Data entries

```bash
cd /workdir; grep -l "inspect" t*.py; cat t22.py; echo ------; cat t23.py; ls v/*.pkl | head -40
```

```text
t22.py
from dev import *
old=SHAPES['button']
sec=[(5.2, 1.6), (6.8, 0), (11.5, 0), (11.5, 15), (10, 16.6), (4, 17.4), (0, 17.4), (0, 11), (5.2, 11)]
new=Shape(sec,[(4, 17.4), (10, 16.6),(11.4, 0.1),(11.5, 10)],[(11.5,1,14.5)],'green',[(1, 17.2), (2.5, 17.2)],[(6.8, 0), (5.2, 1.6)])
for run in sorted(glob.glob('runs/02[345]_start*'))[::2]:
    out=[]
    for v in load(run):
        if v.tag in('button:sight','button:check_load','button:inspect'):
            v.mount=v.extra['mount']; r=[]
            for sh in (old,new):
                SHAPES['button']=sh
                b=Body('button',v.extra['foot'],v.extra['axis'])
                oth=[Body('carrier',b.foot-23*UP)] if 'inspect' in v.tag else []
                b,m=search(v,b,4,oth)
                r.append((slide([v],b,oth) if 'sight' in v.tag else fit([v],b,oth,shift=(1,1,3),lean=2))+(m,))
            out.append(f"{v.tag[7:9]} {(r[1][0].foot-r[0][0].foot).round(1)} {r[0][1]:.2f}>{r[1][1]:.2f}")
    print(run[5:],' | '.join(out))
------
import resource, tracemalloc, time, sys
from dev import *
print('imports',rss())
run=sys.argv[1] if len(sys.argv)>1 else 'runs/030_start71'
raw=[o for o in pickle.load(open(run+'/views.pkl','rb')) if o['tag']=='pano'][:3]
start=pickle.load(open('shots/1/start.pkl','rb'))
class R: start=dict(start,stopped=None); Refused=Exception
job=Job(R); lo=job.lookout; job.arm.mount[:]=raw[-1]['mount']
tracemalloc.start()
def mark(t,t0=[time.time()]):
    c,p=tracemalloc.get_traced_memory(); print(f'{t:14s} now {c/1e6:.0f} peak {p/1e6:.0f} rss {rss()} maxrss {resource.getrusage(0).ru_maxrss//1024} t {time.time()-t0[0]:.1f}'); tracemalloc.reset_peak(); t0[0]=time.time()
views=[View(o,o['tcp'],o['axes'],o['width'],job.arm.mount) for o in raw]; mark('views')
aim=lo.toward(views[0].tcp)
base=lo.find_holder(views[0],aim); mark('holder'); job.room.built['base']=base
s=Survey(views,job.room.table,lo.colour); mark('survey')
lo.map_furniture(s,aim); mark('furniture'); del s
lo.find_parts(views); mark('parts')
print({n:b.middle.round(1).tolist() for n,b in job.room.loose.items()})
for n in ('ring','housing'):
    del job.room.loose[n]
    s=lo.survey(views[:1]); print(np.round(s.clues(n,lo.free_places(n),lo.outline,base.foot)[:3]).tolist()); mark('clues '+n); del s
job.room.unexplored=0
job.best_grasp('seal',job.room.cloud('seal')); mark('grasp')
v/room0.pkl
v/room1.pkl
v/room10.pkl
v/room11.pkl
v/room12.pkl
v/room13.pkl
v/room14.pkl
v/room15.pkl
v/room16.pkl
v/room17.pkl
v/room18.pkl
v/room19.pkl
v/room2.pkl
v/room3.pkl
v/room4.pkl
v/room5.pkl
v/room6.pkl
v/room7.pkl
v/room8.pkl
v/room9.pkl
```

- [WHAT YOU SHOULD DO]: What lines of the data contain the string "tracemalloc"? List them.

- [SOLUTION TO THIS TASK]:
import resource, tracemalloc, time, sys
tracemalloc.start()
    c,p=tracemalloc.get_traced_memory(); print(f'{t:14s} now {c/1e6:.0f} peak {p/1e6:.0f} rss {rss()} maxrss {resource.getrusage(0).ru_maxrss//1024} t {time.time()-t0[0]:.1f}'); tracemalloc.reset_peak(); t0[0]=time.time()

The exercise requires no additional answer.